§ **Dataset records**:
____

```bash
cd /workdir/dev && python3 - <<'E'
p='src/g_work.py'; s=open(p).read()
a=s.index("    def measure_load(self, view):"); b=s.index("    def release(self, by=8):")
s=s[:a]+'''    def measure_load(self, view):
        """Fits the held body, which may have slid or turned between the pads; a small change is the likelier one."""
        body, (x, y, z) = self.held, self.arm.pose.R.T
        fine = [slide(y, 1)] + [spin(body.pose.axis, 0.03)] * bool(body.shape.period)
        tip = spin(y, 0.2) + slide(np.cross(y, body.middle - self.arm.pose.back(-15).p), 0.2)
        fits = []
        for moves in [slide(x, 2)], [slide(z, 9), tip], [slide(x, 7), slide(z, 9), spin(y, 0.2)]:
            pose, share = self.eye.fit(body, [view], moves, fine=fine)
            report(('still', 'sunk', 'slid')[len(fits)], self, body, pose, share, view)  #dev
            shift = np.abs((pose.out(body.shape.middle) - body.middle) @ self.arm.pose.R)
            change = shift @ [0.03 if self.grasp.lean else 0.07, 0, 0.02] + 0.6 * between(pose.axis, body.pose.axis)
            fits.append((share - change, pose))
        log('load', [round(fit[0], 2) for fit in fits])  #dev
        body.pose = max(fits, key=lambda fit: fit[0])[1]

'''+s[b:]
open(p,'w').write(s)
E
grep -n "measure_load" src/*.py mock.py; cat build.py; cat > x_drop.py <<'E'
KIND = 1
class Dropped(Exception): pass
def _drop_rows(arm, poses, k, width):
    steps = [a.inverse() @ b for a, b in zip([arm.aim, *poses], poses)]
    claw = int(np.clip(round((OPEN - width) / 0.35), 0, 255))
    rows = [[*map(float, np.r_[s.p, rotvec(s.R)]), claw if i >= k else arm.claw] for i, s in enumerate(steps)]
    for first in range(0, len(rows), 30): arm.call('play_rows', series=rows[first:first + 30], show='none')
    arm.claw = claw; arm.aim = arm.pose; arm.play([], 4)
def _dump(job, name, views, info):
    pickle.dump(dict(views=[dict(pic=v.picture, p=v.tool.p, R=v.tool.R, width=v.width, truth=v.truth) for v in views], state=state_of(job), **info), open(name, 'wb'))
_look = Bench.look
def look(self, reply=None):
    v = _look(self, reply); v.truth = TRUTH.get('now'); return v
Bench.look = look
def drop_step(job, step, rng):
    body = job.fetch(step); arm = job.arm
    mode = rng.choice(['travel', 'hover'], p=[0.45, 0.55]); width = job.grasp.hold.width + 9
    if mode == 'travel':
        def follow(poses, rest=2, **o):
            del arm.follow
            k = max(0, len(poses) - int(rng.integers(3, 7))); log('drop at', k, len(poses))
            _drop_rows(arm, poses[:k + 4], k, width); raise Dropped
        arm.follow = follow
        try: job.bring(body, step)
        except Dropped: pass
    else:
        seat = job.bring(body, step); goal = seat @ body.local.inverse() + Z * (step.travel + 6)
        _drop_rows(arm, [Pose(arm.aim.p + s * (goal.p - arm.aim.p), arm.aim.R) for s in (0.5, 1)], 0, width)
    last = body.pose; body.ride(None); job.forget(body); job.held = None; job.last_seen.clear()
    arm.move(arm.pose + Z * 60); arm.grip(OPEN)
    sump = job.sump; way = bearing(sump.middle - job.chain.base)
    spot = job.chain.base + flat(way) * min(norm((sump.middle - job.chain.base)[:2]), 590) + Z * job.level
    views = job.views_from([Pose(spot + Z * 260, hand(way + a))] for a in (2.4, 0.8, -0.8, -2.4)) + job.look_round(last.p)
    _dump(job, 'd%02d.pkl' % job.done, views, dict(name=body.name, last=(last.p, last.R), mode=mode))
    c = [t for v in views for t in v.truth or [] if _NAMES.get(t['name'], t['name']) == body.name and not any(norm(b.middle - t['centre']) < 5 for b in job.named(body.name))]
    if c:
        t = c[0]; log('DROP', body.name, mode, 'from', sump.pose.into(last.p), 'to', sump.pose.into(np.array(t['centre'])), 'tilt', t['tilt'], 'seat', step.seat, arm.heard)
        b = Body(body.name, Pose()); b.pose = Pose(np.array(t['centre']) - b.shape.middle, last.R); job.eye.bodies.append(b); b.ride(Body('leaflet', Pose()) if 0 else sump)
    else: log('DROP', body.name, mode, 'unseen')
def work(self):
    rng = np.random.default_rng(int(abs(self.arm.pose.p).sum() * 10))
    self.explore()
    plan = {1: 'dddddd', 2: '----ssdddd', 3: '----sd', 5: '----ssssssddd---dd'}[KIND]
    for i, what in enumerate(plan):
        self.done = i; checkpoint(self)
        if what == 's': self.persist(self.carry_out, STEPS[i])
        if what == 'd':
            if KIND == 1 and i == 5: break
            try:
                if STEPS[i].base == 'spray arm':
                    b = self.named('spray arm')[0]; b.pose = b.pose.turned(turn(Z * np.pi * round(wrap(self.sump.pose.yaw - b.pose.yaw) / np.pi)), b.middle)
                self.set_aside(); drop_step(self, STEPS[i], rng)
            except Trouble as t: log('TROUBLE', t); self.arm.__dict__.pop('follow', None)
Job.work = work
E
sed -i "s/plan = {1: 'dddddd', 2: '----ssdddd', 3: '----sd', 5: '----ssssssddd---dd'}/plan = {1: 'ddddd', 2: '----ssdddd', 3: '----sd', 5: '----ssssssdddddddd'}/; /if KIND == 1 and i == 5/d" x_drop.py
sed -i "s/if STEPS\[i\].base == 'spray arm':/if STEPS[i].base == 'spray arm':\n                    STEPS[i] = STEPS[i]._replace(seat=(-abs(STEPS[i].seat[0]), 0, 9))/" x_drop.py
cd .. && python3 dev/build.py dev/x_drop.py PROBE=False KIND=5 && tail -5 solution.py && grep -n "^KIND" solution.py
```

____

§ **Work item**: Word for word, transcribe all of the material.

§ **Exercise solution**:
```bash
cd /workdir/dev && python3 - <<'E'
p='src/g_work.py'; s=open(p).read()
a=s.index("    def measure_load(self, view):"); b=s.index("    def release(self, by=8):")
s=s[:a]+'''    def measure_load(self, view):
        """Fits the held body, which may have slid or turned between the pads; a small change is the likelier one."""
        body, (x, y, z) = self.held, self.arm.pose.R.T
        fine = [slide(y, 1)] + [spin(body.pose.axis, 0.03)] * bool(body.shape.period)
        tip = spin(y, 0.2) + slide(np.cross(y, body.middle - self.arm.pose.back(-15).p), 0.2)
        fits = []
        for moves in [slide(x, 2)], [slide(z, 9), tip], [slide(x, 7), slide(z, 9), spin(y, 0.2)]:
            pose, share = self.eye.fit(body, [view], moves, fine=fine)
            report(('still', 'sunk', 'slid')[len(fits)], self, body, pose, share, view)  #dev
            shift = np.abs((pose.out(body.shape.middle) - body.middle) @ self.arm.pose.R)
            change = shift @ [0.03 if self.grasp.lean else 0.07, 0, 0.02] + 0.6 * between(pose.axis, body.pose.axis)
            fits.append((share - change, pose))
        log('load', [round(fit[0], 2) for fit in fits])  #dev
        body.pose = max(fits, key=lambda fit: fit[0])[1]

'''+s[b:]
open(p,'w').write(s)
E
grep -n "measure_load" src/*.py mock.py; cat build.py; cat > x_drop.py <<'E'
KIND = 1
class Dropped(Exception): pass
def _drop_rows(arm, poses, k, width):
    steps = [a.inverse() @ b for a, b in zip([arm.aim, *poses], poses)]
    claw = int(np.clip(round((OPEN - width) / 0.35), 0, 255))
    rows = [[*map(float, np.r_[s.p, rotvec(s.R)]), claw if i >= k else arm.claw] for i, s in enumerate(steps)]
    for first in range(0, len(rows), 30): arm.call('play_rows', series=rows[first:first + 30], show='none')
    arm.claw = claw; arm.aim = arm.pose; arm.play([], 4)
def _dump(job, name, views, info):
    pickle.dump(dict(views=[dict(pic=v.picture, p=v.tool.p, R=v.tool.R, width=v.width, truth=v.truth) for v in views], state=state_of(job), **info), open(name, 'wb'))
_look = Bench.look
def look(self, reply=None):
    v = _look(self, reply); v.truth = TRUTH.get('now'); return v
Bench.look = look
def drop_step(job, step, rng):
    body = job.fetch(step); arm = job.arm
    mode = rng.choice(['travel', 'hover'], p=[0.45, 0.55]); width = job.grasp.hold.width + 9
    if mode == 'travel':
        def follow(poses, rest=2, **o):
            del arm.follow
            k = max(0, len(poses) - int(rng.integers(3, 7))); log('drop at', k, len(poses))
            _drop_rows(arm, poses[:k + 4], k, width); raise Dropped
        arm.follow = follow
        try: job.bring(body, step)
        except Dropped: pass
    else:
        seat = job.bring(body, step); goal = seat @ body.local.inverse() + Z * (step.travel + 6)
        _drop_rows(arm, [Pose(arm.aim.p + s * (goal.p - arm.aim.p), arm.aim.R) for s in (0.5, 1)], 0, width)
    last = body.pose; body.ride(None); job.forget(body); job.held = None; job.last_seen.clear()
    arm.move(arm.pose + Z * 60); arm.grip(OPEN)
    sump = job.sump; way = bearing(sump.middle - job.chain.base)
    spot = job.chain.base + flat(way) * min(norm((sump.middle - job.chain.base)[:2]), 590) + Z * job.level
    views = job.views_from([Pose(spot + Z * 260, hand(way + a))] for a in (2.4, 0.8, -0.8, -2.4)) + job.look_round(last.p)
    _dump(job, 'd%02d.pkl' % job.done, views, dict(name=body.name, last=(last.p, last.R), mode=mode))
    c = [t for v in views for t in v.truth or [] if _NAMES.get(t['name'], t['name']) == body.name and not any(norm(b.middle - t['centre']) < 5 for b in job.named(body.name))]
    if c:
        t = c[0]; log('DROP', body.name, mode, 'from', sump.pose.into(last.p), 'to', sump.pose.into(np.array(t['centre'])), 'tilt', t['tilt'], 'seat', step.seat, arm.heard)
        b = Body(body.name, Pose()); b.pose = Pose(np.array(t['centre']) - b.shape.middle, last.R); job.eye.bodies.append(b); b.ride(Body('leaflet', Pose()) if 0 else sump)
    else: log('DROP', body.name, mode, 'unseen')
def work(self):
    rng = np.random.default_rng(int(abs(self.arm.pose.p).sum() * 10))
    self.explore()
    plan = {1: 'dddddd', 2: '----ssdddd', 3: '----sd', 5: '----ssssssddd---dd'}[KIND]
    for i, what in enumerate(plan):
        self.done = i; checkpoint(self)
        if what == 's': self.persist(self.carry_out, STEPS[i])
        if what == 'd':
            if KIND == 1 and i == 5: break
            try:
                if STEPS[i].base == 'spray arm':
                    b = self.named('spray arm')[0]; b.pose = b.pose.turned(turn(Z * np.pi * round(wrap(self.sump.pose.yaw - b.pose.yaw) / np.pi)), b.middle)
                self.set_aside(); drop_step(self, STEPS[i], rng)
            except Trouble as t: log('TROUBLE', t); self.arm.__dict__.pop('follow', None)
Job.work = work
E
sed -i "s/plan = {1: 'dddddd', 2: '----ssdddd', 3: '----sd', 5: '----ssssssddd---dd'}/plan = {1: 'ddddd', 2: '----ssdddd', 3: '----sd', 5: '----ssssssdddddddd'}/; /if KIND == 1 and i == 5/d" x_drop.py
sed -i "s/if STEPS\[i\].base == 'spray arm':/if STEPS[i].base == 'spray arm':\n                    STEPS[i] = STEPS[i]._replace(seat=(-abs(STEPS[i].seat[0]), 0, 9))/" x_drop.py
cd .. && python3 dev/build.py dev/x_drop.py PROBE=False KIND=5 && tail -5 solution.py && grep -n "^KIND" solution.py
```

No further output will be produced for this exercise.